What is a Ghost Policy?
A ghost policy is a type of insurance policy used by businesses or professionals who don’t currently have any employees or payroll AND the owner has excluded themself, but they still need to maintain coverage.
You might ask “Well, who does a Ghost Policy cover then?”. The simple answer is no one, but it does still have a purpose. Typically, this policy is used to meet legal or contractual obligations while keeping costs low.

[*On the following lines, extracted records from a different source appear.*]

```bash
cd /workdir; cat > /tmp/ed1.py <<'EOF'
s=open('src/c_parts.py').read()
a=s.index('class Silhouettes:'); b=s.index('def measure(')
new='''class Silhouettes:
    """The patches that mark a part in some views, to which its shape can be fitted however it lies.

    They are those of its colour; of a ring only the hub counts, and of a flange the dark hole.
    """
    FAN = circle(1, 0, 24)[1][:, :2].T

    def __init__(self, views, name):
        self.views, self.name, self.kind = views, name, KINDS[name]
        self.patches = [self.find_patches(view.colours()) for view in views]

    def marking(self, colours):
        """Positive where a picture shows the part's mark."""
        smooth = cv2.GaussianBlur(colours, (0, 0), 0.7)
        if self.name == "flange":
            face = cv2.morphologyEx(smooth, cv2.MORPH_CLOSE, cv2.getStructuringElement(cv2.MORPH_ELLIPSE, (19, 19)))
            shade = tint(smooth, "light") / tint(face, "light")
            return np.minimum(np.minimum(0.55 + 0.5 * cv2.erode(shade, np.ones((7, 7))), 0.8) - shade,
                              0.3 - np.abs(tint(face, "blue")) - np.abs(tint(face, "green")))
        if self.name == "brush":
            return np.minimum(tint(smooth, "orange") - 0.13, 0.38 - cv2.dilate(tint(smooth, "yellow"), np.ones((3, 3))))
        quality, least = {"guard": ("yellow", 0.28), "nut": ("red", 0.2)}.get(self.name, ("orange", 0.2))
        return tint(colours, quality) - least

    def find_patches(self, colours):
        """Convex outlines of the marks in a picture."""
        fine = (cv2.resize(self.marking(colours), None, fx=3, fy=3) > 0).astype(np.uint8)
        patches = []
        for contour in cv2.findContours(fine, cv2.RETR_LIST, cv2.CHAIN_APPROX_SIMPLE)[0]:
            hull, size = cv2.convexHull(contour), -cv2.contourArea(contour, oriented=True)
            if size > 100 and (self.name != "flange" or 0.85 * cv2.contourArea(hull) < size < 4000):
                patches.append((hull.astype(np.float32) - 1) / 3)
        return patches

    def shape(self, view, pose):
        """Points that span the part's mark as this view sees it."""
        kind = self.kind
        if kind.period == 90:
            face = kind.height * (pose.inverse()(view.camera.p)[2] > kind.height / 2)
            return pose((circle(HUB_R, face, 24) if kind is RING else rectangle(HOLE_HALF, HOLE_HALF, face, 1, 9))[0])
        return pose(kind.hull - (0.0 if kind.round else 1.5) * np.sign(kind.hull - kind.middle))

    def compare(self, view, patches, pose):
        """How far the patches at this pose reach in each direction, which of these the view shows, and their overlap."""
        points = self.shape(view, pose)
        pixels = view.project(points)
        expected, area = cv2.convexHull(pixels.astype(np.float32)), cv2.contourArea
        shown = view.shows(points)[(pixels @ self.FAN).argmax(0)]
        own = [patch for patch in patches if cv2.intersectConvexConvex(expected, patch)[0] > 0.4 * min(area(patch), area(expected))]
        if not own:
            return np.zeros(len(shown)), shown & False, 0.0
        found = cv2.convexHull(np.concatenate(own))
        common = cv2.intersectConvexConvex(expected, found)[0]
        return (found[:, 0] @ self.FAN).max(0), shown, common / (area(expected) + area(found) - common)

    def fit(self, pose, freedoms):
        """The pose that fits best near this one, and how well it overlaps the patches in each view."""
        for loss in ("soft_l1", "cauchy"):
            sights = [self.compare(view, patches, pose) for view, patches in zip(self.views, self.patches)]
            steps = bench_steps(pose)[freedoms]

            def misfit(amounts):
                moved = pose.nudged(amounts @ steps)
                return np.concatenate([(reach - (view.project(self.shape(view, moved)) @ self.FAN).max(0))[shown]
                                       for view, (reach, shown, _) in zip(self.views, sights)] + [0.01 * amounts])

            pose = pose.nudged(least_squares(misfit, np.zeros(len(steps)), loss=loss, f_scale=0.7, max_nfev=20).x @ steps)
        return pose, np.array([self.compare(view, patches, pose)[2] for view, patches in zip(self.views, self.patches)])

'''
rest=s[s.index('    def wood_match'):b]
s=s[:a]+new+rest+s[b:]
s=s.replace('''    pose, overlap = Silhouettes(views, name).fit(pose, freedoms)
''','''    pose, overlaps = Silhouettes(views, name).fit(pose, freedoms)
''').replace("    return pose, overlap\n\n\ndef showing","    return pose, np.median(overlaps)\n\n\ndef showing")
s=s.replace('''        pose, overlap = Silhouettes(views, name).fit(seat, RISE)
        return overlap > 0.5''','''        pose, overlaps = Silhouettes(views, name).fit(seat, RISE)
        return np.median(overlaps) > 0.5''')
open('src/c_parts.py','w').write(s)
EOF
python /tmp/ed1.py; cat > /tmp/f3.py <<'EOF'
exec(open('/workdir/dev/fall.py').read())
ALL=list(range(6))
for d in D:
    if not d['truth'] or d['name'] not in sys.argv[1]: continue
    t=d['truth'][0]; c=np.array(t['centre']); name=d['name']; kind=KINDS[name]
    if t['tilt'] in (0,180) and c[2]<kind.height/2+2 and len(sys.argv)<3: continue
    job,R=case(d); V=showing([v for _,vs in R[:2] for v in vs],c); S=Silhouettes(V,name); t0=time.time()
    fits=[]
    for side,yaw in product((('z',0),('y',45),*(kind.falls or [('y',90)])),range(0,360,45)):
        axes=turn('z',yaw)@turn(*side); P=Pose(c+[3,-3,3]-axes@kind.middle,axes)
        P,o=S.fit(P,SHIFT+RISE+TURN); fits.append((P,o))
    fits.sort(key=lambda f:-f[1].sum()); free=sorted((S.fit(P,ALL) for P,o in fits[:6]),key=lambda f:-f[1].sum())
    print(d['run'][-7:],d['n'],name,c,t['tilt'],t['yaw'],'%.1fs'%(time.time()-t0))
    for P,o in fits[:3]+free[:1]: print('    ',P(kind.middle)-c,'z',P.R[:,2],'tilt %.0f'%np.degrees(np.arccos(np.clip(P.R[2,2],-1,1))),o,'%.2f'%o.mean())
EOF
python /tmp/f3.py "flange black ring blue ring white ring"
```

Key Characteristics of a Ghost Policy:
No Active Coverage for Employees
A ghost policy provides the minimum necessary coverage without actually covering active employees. This means there are no employees actively covered under the policy, but it still satisfies legal or contractual obligations for having insurance in place.Cost-Effective
Since there are no employees or operations under the policy, the premiums are typically much lower than a full, active policy that covers actual workers or business operations.Common in Workers’ Compensation
The most common use of a ghost policy is in workers’ compensation insurance. For instance, a business may be required to carry workers’ comp insurance due to legal mandates but does not currently have any employees. The ghost policy fulfills the legal requirement without additional costs.In most states, if an employer has a workers compensation policy, all employees (1099 or W2) are automatically covered on that policy unless they have their own policy. To avoid having to cover and pay for all of those employees, the employer may require the employee to carry their own policy. If that employee doesn’t have any helpers or employees of their own, they would get a workers compensation policy with zero payroll and employees and then exclude themselves to lower the cost, which now makes it a Ghost Policy.
Construction Example
In the construction industry, a general contractor that’s building a house would likely have dozens of subcontractors they use throughout the build. Each of these subcontractors is, according to workers compensation law in most states, considered employees and would fall on the general contractors policy, even if they’re 1099, which could cost tens of thousands of dollars per year. In reality, each of these subcontractors is really its own little business, many of which consist of just one person. This is why the general contractor would require each subcontractor to carry their own policy, which now means they don’t have to be included on the general contractors policy.
Why Use a Ghost Policy?
Legal Compliance
Many states require businesses to maintain certain types of insurance, like workers’ compensation, even if there are no employees. A ghost policy ensures the business remains compliant with insurance regulations.Maintaining Coverage for Future Needs
For businesses that hire employees on a temporary or seasonal basis, a ghost policy can help maintain coverage between periods when no employees are actively working.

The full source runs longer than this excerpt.